PPS 4.10, “Faculty Authored Teaching Materials”
UPPS 01.04.21, “Copyright Guidelines for the Texas State Albert B. Alkek Library”
UPPS 01.04.22, “Copyright Guidelines for Classroom Use and Research”
UPPS 01.04.23, “Copyright Guidelines for the Showing Movies on Campus”
UPPS 01.04.24, “Policy on Copyrighted Microcomputer Software”
UPPS 01.04.25, “Distance Education: Intellectual Property”
Texas Education Code 51.912
Regent’s Rules Chapter III sections 11.16-11.18
UPPS 04.04.06 Outside Employment Activities
UPPS 01.04.02 Ethics Policy
NSF 08-1 January 2008 Chapter IV - Grantee Standards
NIH FCOI (42 CFR Part 50, Subpart F)
The transfer of materials between scientists is an important part of academic and scientific cooperation. To ensure that the appropriate measures are taken to protect the intellectual property of the University and its faculty, maintain confidentiality where appropriate, and to minimize risk to the University and its faculty and staff, it is necessary to implement this policy.
Scientists may wish to exchange a variety of materials between labs and other entities including but not limited to:
• Plant, human, or animal-derived biological samples
• Materials samples
• Research animals
• Research tools
• Viruses and bacterial cultures
The purpose of these exchanges may be to further a line of research questioning, enhance scientific collaboration, confirm research findings or to provide materials for testing and commercialization.
Texas State University faculty and staff may engage in such transfers with other public and private universities, non-profit organizations and commercial entities.
In engaging in such transfers, it is important to ensure the following:
The consistent use of a standardized Materials Transfer Agreement by university faculty and staff ensures the following:
• Health and safety standards have been followed
• Intellectual property has been adequately protected
• Risk to the university is minimized
• Confidentiality is maintained where appropriate
• Costs of processing and shipping needs are addressed
• The university maintains accurate records of all such transactions
• Export Control regulations have been followed
A Materials Transfer Agreement or MTA is an agreement between two entities exchanging tangible research materials. It is the responsibility of the Office of Sponsored Programs to review, negotiate, and execute all such agreements. Depending upon the material being transferred or received, other university compliance personnel may be involved with the review process including but not limited to:
• Environmental Health, Safety & Risk Management (EHS&RM)
• Institutional Review Board (IRB)
• Institutional Animal Care and Use Committee (IACUC)
• Intellectual Property Committee
• University Attorney
MTAs are needed for both incoming and outgoing materials. The agreements are put in place to ensure the protection of the university's and its faculty's interests.
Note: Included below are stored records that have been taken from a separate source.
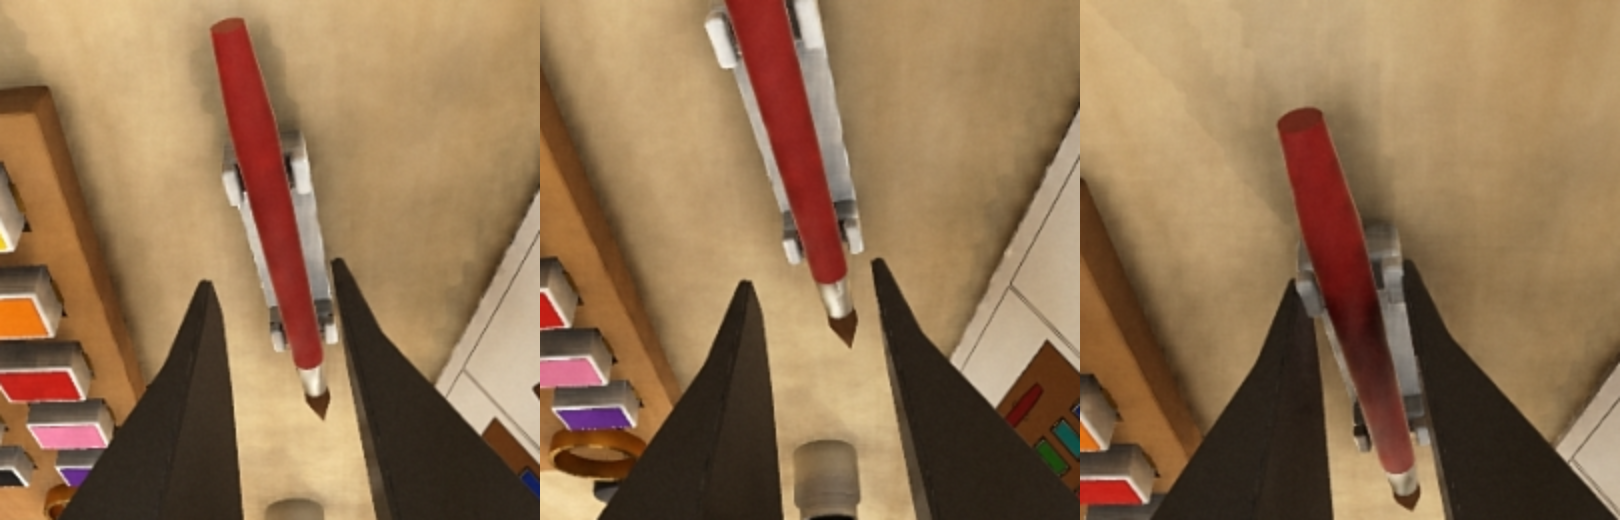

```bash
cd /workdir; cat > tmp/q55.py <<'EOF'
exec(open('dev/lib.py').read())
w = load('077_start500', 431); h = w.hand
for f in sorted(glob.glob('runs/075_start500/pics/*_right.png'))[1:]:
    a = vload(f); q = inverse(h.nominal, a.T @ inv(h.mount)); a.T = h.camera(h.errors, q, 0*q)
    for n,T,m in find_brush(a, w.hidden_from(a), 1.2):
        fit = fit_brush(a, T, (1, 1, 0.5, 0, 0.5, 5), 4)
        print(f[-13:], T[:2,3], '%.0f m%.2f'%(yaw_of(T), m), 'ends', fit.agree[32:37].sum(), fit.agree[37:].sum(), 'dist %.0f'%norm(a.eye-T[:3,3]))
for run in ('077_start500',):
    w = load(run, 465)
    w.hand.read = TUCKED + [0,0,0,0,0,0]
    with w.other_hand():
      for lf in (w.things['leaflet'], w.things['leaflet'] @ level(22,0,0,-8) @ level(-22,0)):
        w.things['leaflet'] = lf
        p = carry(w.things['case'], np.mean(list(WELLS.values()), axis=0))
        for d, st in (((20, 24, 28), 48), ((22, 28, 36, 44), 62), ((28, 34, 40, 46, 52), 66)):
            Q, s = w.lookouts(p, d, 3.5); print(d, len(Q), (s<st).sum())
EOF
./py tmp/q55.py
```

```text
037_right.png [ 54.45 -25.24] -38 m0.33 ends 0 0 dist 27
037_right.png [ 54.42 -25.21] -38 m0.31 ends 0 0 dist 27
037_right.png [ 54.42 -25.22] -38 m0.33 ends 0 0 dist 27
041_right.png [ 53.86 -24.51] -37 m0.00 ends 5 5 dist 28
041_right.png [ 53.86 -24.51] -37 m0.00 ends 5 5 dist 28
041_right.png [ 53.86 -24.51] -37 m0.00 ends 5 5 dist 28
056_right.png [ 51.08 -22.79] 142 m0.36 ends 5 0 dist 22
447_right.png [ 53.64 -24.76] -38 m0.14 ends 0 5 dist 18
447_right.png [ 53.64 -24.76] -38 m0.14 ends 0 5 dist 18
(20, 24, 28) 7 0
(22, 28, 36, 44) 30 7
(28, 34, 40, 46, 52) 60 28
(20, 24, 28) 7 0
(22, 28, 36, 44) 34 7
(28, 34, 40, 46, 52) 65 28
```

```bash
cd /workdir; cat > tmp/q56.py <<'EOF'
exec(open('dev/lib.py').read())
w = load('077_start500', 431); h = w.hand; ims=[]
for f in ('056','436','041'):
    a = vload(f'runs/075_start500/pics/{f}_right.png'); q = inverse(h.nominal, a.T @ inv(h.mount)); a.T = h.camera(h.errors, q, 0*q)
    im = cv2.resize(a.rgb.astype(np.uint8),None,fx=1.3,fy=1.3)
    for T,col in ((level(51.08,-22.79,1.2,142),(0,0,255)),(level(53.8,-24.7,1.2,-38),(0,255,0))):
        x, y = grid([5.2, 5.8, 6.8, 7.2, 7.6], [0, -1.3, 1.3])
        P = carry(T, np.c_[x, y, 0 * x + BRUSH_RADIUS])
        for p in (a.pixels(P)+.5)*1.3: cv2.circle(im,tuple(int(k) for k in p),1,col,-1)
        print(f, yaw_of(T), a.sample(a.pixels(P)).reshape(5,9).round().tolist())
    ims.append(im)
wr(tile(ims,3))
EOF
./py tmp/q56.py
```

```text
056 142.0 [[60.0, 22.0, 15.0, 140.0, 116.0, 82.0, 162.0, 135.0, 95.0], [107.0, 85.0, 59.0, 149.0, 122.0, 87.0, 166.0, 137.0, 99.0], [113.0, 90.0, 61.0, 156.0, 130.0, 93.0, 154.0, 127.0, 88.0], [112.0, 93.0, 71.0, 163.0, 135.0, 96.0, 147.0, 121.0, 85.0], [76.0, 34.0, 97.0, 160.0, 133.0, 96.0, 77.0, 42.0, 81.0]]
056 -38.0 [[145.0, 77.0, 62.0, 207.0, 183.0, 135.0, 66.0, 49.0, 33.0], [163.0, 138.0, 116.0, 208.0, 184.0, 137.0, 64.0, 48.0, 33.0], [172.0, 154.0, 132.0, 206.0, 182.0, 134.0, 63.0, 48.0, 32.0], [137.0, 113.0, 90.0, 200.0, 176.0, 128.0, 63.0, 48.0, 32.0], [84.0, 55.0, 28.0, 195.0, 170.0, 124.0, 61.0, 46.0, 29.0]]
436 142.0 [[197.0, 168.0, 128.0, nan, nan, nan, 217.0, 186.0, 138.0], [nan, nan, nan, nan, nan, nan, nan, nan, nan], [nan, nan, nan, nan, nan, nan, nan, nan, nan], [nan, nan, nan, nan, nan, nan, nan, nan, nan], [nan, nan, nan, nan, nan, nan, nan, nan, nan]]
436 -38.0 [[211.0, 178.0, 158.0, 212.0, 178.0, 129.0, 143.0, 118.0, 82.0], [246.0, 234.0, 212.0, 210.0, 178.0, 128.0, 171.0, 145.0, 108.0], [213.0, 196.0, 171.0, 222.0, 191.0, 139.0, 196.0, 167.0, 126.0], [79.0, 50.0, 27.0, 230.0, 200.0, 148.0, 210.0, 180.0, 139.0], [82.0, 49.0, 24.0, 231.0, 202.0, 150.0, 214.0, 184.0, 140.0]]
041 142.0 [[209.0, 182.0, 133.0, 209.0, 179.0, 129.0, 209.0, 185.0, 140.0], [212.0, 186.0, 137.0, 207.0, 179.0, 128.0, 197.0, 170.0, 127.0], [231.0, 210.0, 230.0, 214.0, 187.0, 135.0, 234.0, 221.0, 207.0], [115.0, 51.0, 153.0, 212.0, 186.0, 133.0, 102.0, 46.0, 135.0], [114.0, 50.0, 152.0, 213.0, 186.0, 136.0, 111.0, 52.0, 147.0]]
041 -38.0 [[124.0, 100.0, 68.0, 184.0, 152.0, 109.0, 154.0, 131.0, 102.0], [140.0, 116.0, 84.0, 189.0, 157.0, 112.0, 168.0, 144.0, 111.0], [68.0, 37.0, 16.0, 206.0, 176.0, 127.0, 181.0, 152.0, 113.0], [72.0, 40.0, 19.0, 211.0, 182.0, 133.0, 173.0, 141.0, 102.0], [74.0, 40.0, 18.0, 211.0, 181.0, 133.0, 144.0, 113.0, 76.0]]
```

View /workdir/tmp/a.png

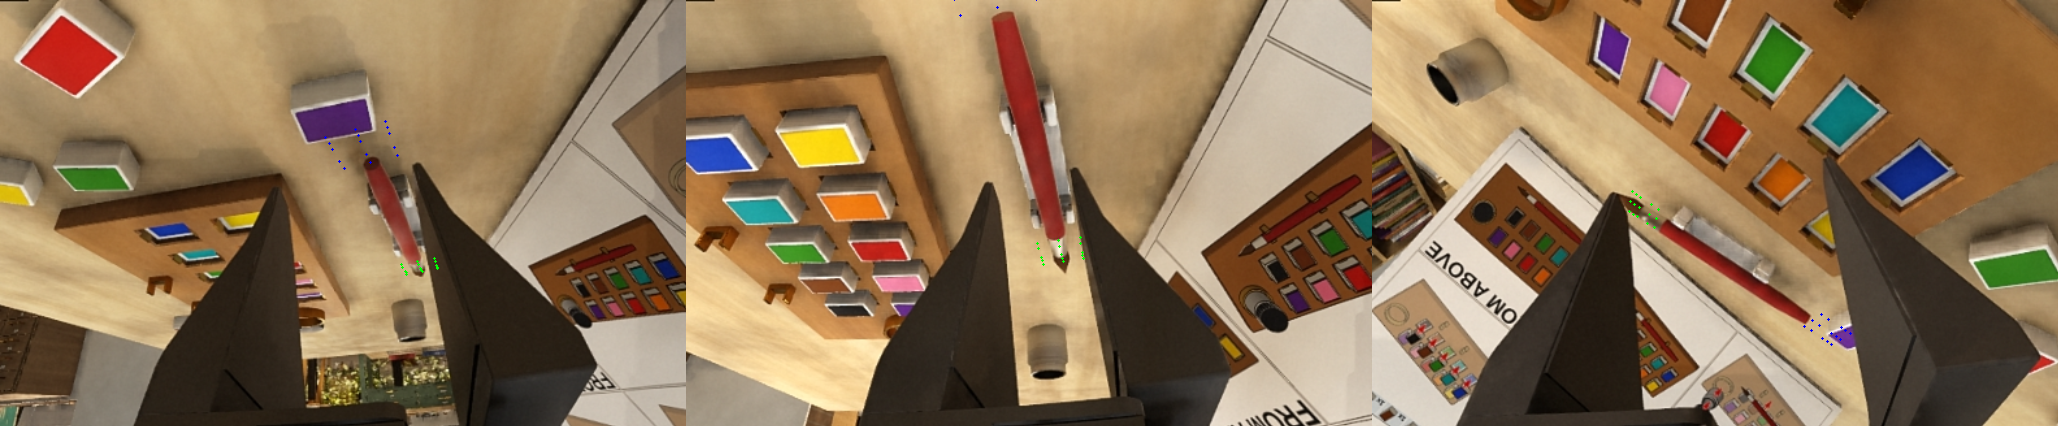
Under no circumstances should materials be transferred prior to the full execution of a MTA. Faculty and staff should contact the Contract and Intellectual Property Specialist in the Office of the Associate Vice President for Research (OAVPR) as far in advance as possible to any materials being transmitted to another entity. OAVPR will provide the necessary agreements and transmission forms and obtain needed signatures both from Texas State University and from the outside entity. The Compliance Specialist and the Contract and Intellectual Property Specialist will evaluate the items being transferred for any other needed actions. Agreements and forms will vary by material being transferred. Only the Associate Vice President for Research and the Director of the Office of Sponsored Programs have the authority to sign outgoing MTAs.
In some cases a contract between the University and the receiving entity may cover the transfer of materials. In this case, a separate MTA will not be required. All such contracts must be reviewed and signed per UPPS 03.04.02 and 03.04.04 covering contracts.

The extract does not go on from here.